Fig. 2 : Le modèle Ranas.
« En complément, nous avons développé un jeu de 36 techniques qui peuvent agir positivement sur ces facteurs et donc déclencher des changements de comportement », indique Mosler. L'une d'elle, par exemple, passe par un engagement public pour la nouvelle démarche (Fig. 3) : chaque ménage souhaitant construire des toilettes peut par exemple hisser un drapeau sur sa maison. La planification des obstacles, de son côté, consiste à imaginer quelles difficultés pourraient se présenter lors de la mise en œuvre du projet et à élaborer des solutions pour les gérer. La mise en place d'aide-mémoires comme par exemple l'affichage d'un calendrier pour le remplissage du filtre anti-fluor peut, elle aussi, contribuer aux changements de comportement.
Fig. 3 : Au Bangladesh, des femmes s'engagent publiquement à ne plus tirer leur eau que de puits non contaminés à l'arsenic. En Éthiopie, cette famille signale par un drapeau son engagement à ne plus prendre d'eau de sources contaminées au fluor. (Photos : Eawag)
« Ranas Mosler » : une spin-off de l'Eawag
En 2016, Mosler a publié un manuel intitulé « Systematic Behavior Change in Water Sanitation and Hygiene » que les organisations d'aide au développement peuvent également utiliser de façon autonome. Quasiment dans le même temps, il a fondé l'entreprise individuelle « Ranas Mosler » ― une spin-off de l'Eawag ― au moyen de laquelle il souhaite offrir des services d'assistance et de formation pour l'application du modèle Ranas. Les contrats fixant les rapports entre la spin-off et l'Eawag ont maintenant été établis. Ils précisent notamment l'utilisation des résultats des projets de recherche et le temps de travail maximal que Mosler peut consacrer à ses activités de conseil en supplément de son poste à temps plein de professeur à l'Eawag.
« Plusieurs raisons m'ont poussé à fonder cette spin-off », explique Mosler. Tout d'abord, il estime que le conseil ne fait pas partie des missions premières des instituts de recherche scientifique. Ensuite, son départ à la retraite est prévu pour octobre 2019 et la nouvelle entreprise lui permettra de poursuivre ses activités dans de bonnes conditions et de transmettre son savoir aux acteurs de terrain partout dans le monde. Enfin, dernier argument mais non des moindres, le modèle Ranas suscite un grand intérêt et pourrait donc rencontrer un immense marché. En atteste notamment l'un de ses derniers contrats : la Suva, la Caisse nationale suisse d'assurance accident, prépare avec lui une campagne de sensibilisation pour inciter les professionnels travaillant en extérieur à mieux se protéger du soleil.

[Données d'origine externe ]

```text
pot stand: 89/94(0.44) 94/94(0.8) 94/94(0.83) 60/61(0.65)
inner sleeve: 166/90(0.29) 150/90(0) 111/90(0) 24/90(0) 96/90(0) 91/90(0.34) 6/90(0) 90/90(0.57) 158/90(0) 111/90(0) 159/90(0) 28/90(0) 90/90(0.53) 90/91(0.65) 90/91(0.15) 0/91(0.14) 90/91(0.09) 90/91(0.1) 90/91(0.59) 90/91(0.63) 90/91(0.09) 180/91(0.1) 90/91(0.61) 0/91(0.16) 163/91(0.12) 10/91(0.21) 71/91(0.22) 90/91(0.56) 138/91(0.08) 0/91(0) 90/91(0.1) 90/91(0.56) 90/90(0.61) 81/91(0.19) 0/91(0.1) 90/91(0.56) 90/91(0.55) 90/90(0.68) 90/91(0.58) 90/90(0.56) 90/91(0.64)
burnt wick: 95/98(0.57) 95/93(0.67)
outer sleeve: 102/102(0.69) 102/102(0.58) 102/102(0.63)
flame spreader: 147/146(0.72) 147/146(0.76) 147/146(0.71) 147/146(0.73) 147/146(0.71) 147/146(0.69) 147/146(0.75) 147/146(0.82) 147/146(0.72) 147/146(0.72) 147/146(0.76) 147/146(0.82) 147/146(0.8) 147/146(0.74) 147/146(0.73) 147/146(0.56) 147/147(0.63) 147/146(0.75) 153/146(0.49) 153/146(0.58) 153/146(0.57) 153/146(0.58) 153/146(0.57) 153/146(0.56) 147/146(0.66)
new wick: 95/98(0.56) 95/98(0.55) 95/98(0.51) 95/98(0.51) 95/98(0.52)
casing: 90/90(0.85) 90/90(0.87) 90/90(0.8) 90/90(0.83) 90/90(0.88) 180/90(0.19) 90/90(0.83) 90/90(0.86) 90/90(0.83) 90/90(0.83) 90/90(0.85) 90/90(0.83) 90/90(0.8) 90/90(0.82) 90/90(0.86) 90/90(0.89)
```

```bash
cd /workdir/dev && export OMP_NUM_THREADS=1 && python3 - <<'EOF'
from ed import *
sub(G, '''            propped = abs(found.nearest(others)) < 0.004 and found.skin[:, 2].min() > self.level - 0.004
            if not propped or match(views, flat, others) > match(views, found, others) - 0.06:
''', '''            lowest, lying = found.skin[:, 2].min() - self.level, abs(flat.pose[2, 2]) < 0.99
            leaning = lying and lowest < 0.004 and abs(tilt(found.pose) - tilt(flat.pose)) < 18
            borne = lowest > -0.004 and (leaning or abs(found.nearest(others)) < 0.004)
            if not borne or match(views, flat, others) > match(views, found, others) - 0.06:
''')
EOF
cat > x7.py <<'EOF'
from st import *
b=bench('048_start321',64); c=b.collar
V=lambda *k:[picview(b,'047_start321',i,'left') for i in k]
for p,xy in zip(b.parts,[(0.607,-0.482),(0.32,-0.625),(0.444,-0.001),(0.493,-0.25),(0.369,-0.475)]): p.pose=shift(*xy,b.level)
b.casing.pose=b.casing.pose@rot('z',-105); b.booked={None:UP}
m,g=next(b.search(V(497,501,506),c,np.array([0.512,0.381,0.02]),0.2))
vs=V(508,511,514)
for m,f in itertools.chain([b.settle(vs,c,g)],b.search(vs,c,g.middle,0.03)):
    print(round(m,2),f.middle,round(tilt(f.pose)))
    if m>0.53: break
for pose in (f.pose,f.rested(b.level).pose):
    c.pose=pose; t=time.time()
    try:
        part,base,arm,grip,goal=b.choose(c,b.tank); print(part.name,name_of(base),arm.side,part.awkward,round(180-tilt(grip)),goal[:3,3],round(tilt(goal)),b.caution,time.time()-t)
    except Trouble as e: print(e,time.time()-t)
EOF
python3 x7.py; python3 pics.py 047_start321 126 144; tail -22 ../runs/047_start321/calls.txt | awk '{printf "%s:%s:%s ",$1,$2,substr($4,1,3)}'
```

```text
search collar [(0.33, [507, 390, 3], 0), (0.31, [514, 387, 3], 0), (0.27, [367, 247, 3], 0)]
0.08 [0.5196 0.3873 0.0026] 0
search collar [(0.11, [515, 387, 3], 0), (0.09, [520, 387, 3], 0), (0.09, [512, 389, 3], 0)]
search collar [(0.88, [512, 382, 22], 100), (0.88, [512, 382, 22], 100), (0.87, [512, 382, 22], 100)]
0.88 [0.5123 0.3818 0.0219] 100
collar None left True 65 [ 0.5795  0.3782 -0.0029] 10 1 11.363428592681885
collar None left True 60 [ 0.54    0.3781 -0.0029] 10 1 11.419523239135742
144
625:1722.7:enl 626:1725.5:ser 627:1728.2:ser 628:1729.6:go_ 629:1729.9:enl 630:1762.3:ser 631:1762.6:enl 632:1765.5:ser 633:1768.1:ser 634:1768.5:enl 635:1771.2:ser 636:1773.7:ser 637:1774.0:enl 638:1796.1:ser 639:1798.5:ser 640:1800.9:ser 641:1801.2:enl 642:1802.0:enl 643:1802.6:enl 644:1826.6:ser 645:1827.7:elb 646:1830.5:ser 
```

Fig. 4 : Hans-Joachim Mosler expliquant son nouveau site Web www.ranasmosler.com.
(Photo : Peter Penicka)
D'autres spin-offs sont prévues
Pour les clients, les entreprises individuelles présentent un certain risque : un empêchement prolongé du propriétaire peut éventuellement entraîner l'annulation de tout un projet. Pour parer cette éventualité, le psychologue a pris ses précautions : « Ces dernières années, j'ai travaillé avec de nombreux doctorants et doctorantes qui pourraient me remplacer à tout moment. » Il indique par ailleurs que d'autres membres de son équipe de recherche envisagent de créer leur entreprise individuelle : « Dans les un à trois ans qui viennent, trois autres spin-offs devraient voir le jour selon le même concept. »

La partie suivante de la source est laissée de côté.